Grosse Sorge auch um Blöcke 1, 2 und 4
Auch der Zustand der anderen Reaktoren gibt weiter Anlass zu grosser Sorge. Gemäss SR DRS gehen Experten davon aus, dass am Block 4 die nächsten zwei Tage entscheidend sein könnten. Dort lägen die Brennstäbe ausserhalb der stählernen Schutzhülle offen in einem Abklingbecken, dessen Wasser verdampft. Da das Gebäude beschädigt seien, berichtet Greenpeace, hätten die Brennstäbe direkten Kontakt zur Umwelt.


«Am wichtigsten ist jetzt, grosse Wassermengen auf die Reaktorblöcke 3 und 4 zu schütten, vor allem um die Kühlbecken zu füllen», sagte ein Sprecher der nationalen Agentur für Atomsicherheit der Nachrichtenagentur Kyodo. Auf Satellitenfotos war zudem zu sehen, dass auch über Block 2 erneut Rauch aufstieg. Bei diesem Reaktor hatte es am Dienstag eine Explosion und einen schweren Brand gegeben. Dabei war auch die innere Hülle, das so genannte Containment beschädigt worden. Das verschärfte die Gefahr durch diesen Block.

Trotz grosser Gefahr freiwillige Helfer
Trotz der offensichtlichen Gefahr gelang es Tepco gemäss Greenpeace offenbar, etwa 20 Freiwillige zu rekrutieren. Nach einem Aufruf des Unternehmens hätten sich sowohl Firmenmitarbeiter als auch Mitarbeiter anderer Unternehmen gemeldet. Die Freiwilligen werden sich massiven Strahlenbelastungen auszusetzen haben, die schwerste gesundheitliche Folgen bedeuten können. Mindestens 20 Tepco-Mitarbeiter wurden gemäss IAEA bisher verstrahlt. Mehrere davon schwer.

Logistik in der Evakuationszone komplett zusammengebrochen
Am Mittag meldete Greenpeace, dass die Logistik in der Evakuationszone komplett zusammengebrochen sei. Die Versorgung der rund 560'000 Menschen in den 2600 Notunterkünften sei praktisch unmöglich, weil es an Treibstoff für die Hilfskonvois mangelt. Es fehlt an Wasser, Essen, Decken und allen sanitären und hygienischen Artikeln. Die Folgen davon würden sich auch langfristig auswirken, denn wegen der Mängel erführen kontaminierte Menschen keine strahlenschutzkonforme Behandlung, wie abduschen, waschen, Kleiderwechseln.

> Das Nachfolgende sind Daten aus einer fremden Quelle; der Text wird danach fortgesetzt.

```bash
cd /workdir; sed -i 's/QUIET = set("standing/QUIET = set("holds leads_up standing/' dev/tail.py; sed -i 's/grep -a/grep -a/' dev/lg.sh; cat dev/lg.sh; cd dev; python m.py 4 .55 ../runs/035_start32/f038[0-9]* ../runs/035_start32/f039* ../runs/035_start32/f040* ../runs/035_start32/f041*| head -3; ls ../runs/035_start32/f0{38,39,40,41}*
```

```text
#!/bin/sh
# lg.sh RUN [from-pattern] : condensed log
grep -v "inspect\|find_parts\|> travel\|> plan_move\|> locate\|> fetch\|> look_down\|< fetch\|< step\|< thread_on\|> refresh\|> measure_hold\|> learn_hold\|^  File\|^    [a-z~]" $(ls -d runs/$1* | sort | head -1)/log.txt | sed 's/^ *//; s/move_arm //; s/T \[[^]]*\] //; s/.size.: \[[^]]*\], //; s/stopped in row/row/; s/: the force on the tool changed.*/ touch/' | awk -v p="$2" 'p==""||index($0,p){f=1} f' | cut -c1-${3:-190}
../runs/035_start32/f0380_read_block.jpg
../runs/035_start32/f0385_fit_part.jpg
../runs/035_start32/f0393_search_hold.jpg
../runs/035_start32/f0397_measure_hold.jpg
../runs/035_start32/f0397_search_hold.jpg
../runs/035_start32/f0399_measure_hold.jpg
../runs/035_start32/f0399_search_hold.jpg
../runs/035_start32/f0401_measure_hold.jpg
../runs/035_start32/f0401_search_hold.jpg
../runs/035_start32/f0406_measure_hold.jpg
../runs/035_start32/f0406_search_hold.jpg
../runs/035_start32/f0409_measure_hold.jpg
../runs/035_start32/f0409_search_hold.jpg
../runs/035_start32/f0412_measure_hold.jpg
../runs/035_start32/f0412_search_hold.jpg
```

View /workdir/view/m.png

Strahlwerte in Tsunami-Gebieten angestiegen
Die Situation der Menschen in den vom Tsunami betroffenen Gebieten hat sich auch gemöss Greenpeace ebenfalls zusätzlich verschärft. Auch hier fehlten die Hilfsgüter; zudem litten die Menschen extrem unter den winterlichen Temperaturen. Hinzu komme, dass auch hier die Strahlenwerte langsam stiegen. Derzeit lägen die Messwerte zwischen 5 - 670 MicroSv/h.

Yukija Amano, Chef der internatinalen Atombehörde (IAEA), flog am Mittag zu einem kurzen Augenschein nach Japan. Die Situation ist nach Einschätzung der IAEA "sehr ernst".

Ausländer verlassen Japan
Greenpeace teilt mit, dass Hongkong seine Bürgerinnen und Bürger aufgerufen hat Tokyo zu verlassen. Die Fluggesellschaft Cathway Pacific hat zusätzliche Flüge eingesetzt um die Menschen auszufliegen. Grossbritannien bietet kostenlose Flüge für die Briten, die nördlich von Tokyo wohnen. Die französische Luftwaffe fliegt Bürger nach Seol aus. Frankreich schickt gleichzeitig Hilfsgüter nach Japan – unter anderem auch 95 Tonnen Bor, das helfen soll, die Reaktion in den Brennstäben zu verlangsamen.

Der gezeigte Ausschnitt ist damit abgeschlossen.